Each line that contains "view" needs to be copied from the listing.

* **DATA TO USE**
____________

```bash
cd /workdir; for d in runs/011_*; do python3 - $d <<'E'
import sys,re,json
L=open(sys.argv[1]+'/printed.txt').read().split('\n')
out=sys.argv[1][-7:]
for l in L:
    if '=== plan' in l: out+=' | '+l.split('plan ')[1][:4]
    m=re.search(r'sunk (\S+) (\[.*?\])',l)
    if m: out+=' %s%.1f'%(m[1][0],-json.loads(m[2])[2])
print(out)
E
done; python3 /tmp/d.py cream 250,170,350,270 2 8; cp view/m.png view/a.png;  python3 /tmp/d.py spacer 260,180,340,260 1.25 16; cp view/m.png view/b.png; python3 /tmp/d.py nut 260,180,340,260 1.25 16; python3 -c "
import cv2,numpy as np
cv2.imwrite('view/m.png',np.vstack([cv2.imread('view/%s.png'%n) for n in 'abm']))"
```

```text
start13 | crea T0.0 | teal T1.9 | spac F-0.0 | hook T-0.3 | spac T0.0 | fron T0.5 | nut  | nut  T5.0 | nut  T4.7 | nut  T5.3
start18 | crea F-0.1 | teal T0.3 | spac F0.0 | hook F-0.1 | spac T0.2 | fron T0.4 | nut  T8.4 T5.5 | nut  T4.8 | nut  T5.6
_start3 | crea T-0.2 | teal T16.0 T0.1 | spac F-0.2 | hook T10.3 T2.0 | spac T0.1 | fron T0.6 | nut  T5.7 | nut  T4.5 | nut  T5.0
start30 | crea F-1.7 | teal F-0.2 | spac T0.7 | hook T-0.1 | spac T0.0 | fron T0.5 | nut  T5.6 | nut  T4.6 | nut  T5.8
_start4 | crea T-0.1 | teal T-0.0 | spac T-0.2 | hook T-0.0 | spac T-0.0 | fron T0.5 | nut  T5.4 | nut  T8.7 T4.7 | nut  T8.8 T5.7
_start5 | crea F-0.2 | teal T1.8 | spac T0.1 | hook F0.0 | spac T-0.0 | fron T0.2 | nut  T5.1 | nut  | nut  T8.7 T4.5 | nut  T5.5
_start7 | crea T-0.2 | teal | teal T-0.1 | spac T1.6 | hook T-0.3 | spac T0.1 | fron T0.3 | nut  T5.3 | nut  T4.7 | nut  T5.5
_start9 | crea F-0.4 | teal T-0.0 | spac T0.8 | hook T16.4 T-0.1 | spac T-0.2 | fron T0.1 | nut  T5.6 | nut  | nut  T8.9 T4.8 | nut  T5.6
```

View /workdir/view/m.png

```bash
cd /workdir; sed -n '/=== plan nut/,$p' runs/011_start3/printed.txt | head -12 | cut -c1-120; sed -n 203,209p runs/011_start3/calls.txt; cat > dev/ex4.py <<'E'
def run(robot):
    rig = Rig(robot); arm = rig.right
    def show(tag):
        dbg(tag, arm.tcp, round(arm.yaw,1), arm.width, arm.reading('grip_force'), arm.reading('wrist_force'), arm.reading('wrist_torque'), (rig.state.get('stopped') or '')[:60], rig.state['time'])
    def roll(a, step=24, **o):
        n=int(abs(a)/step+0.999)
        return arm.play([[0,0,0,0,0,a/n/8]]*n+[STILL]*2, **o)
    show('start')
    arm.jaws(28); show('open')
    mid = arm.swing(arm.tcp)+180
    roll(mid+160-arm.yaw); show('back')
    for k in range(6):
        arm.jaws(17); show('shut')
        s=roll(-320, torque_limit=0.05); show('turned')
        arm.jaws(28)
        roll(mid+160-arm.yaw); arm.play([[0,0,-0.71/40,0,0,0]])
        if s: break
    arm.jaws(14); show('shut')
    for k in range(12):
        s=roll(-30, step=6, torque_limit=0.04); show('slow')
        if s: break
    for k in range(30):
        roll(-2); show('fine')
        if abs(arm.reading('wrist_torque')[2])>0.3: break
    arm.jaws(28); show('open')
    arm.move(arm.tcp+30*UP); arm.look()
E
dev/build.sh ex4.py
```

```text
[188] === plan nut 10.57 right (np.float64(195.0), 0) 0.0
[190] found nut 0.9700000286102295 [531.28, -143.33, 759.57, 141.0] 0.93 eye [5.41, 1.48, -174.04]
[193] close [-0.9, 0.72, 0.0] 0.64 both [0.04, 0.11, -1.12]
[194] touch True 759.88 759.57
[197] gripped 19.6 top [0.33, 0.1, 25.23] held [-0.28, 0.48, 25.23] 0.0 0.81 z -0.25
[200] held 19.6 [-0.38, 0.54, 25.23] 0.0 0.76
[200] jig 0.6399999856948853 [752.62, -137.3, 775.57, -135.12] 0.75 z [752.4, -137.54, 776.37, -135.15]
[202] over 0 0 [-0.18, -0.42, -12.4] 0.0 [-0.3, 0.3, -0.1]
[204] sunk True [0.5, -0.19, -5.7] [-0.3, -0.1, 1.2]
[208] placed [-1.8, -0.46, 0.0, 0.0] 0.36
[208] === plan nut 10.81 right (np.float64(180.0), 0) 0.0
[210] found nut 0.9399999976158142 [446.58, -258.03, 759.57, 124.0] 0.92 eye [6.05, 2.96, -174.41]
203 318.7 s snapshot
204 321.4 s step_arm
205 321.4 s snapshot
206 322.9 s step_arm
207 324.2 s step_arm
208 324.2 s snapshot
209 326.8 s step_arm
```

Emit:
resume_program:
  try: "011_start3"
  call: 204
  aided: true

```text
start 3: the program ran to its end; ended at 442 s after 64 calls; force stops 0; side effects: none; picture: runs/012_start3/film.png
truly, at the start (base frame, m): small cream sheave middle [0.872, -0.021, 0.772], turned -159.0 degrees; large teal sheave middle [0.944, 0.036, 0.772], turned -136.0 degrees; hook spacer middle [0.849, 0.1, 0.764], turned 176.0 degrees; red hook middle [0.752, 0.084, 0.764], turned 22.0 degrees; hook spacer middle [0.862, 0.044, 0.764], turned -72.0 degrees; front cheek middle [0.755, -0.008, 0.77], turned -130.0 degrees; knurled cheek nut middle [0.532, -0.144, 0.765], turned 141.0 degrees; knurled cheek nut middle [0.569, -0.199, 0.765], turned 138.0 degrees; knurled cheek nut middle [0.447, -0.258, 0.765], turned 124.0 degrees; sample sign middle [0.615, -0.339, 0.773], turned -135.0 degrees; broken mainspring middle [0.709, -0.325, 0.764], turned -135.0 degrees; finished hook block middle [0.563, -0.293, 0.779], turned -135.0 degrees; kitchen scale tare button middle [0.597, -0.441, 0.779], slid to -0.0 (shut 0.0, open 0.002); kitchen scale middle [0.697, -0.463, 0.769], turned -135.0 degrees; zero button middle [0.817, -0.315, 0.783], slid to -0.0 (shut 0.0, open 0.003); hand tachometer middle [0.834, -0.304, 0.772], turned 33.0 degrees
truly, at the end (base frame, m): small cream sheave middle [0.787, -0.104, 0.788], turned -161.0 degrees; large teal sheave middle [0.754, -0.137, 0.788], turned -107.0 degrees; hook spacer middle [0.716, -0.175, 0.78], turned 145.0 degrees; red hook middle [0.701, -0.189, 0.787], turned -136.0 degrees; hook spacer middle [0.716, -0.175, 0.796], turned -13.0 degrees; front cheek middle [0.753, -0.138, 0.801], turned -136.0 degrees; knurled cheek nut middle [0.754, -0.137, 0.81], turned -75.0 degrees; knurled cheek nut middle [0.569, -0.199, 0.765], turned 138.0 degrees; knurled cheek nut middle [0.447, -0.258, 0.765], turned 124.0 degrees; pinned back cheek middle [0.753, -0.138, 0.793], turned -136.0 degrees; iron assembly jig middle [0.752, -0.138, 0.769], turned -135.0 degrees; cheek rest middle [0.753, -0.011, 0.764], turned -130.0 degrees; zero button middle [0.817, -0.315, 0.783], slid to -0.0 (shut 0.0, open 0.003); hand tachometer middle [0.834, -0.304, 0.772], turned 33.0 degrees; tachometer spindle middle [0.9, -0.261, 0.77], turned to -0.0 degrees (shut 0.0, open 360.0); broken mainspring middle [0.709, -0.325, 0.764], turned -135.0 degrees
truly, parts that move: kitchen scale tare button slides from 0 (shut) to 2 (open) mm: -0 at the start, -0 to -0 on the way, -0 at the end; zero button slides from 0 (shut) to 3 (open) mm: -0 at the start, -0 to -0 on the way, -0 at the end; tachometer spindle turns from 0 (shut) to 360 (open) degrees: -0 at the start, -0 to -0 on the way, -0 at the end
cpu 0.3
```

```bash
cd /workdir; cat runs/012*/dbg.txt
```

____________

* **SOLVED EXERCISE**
done; python3 /tmp/d.py cream 250,170,350,270 2 8; cp view/m.png view/a.png;  python3 /tmp/d.py spacer 260,180,340,260 1.25 16; cp view/m.png view/b.png; python3 /tmp/d.py nut 260,180,340,260 1.25 16; python3 -c "
cv2.imwrite('view/m.png',np.vstack([cv2.imread('view/%s.png'%n) for n in 'abm']))"
View /workdir/view/m.png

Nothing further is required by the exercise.